Я целовала его в шею бесконечно долго, пока он шутливо и с долей сарказма в голосе не заметил.
— Я да. Чего не скажешь о пяти убиенных младенцах. Ты меня удивляешь, Лора Уилсон-Дракула. Каждый раз ты превосходишь себя. Предательство своих пациентов в больнице, резня в церкви с последующими двадцатью шестью жертвами на руках, а теперь пять убиенных младенцев… А я-то искренне думал, что эта девушка помогает спасать ни в чем не повинных заведующих больниц.
— Постой, постой. — Я отстранилась и посмотрела ему в глаза, выставив ладонь вперед. — Полегче. Я теперь, выходит, отвратительный человек? И на каком этапе я оглохла, когда ты сказал: ‘Здравствуй, любовь моя. Спасибо, что спасла мне жизнь, еле передвигая ноги сама, потому что не питалась в заваренной мной каше апатии и меланхолии. Потому что я, как последний изверг и самая павшая нечисть нашего мира, обещал вернуться в добром здравии через две недели, уехав на границу, а ввалился, истекая кровью и умирая через месяц. А еще как ты справлялась с государственными делами, пока меня не было? Прости, что скучала, тосковала и умирала ежедневно без меня.’ Ах да, прости, я не оглохла. Ты не говорил.
Я резко отодвинулась, почувствовав, что закипаю, и села на кровати, повернувшись к нему спиной.
— Да что с тобой такое? Все в порядке. Что за болезненная реакция на шутки? — Сухо произнес он, и тут меня и вовсе понесло, как говорится, не в те дебри.
— В порядке? А было бы? Мои руки в крови пяти чертовых младенцев. Пяти, Владислав! А все потому что ты вляпался в перепалку с мифическим оборотнем, о существовании которого я даже не знала. Я билась с родителями, которые, как животные, до последней капли крови защищали свои норы и гнезда. При всем этом я не питалась неделю. Неделю, любовь моя! Я была слабой и изможденной. Меня могли убить! А еще я с ума сходила, думая, что ты умер. Я чуть не сошла, пока ты был в коме. Я практически этими самыми руками вырвала сердце подруге, которая уговаривала меня жить дальше. Это был месяц морального гниения и разложения. Как ты смеешь явиться после всего, когда все более менее наладилось, и корить меня за обидчивость на твои саркастические идиотские ремарки о том, о чем даже понятия не имеешь. Убери. Убери от меня свои поганые руки.

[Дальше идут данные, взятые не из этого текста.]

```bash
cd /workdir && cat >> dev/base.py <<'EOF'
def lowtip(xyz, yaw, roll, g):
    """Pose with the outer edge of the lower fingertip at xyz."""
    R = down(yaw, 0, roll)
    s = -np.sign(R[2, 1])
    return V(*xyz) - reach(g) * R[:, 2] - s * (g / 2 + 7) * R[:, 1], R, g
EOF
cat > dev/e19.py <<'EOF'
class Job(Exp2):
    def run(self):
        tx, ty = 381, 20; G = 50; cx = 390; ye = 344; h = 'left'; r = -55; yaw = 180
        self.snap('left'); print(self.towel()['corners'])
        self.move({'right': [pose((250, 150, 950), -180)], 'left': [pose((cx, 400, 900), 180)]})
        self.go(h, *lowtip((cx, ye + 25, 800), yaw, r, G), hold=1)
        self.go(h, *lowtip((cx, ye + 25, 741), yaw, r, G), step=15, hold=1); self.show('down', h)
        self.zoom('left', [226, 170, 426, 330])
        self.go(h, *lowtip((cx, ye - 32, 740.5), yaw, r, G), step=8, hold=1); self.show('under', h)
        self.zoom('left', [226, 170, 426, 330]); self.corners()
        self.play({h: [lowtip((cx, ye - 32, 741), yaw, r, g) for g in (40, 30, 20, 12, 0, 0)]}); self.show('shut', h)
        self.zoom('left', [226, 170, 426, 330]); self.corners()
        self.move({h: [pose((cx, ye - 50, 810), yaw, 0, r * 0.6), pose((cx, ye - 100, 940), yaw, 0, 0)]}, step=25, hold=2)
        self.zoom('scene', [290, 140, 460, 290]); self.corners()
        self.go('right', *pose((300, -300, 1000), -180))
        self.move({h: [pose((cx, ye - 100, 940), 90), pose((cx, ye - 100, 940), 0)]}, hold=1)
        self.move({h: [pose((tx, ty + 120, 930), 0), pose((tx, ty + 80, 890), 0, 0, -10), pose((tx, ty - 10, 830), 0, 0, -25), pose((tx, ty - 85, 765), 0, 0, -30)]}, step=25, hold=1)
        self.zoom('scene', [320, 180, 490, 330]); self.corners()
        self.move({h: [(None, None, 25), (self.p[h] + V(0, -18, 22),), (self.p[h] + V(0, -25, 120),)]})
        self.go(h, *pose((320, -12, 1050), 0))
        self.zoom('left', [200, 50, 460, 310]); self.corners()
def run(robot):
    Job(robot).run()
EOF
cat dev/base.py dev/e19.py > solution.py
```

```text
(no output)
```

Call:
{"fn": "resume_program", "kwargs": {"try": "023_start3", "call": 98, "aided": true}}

Я била его по рукам, пока он сгребал меня в охапку, подминая под себя.
— Комок нервов, милая. — Холодно и злобно прошипел граф. — Страдание от недотраха в течение месяца сделало из тебя истеричку. А расслабляться надо. Надо, мое солнышко.
— Не в сексе дело, ты — примитивный шовинист и гребаный Нарцисс. Это ты только об этом и думаешь. Но не у всех, как у тебя, ублюдка, душа отсутствует.
Он заламывал мне руки, а я извивалась, кусалась и плевалась, как бешеное животное. Вдобавок к этому орала я в полный голос. — Убила. Убила бы тебя этими руками.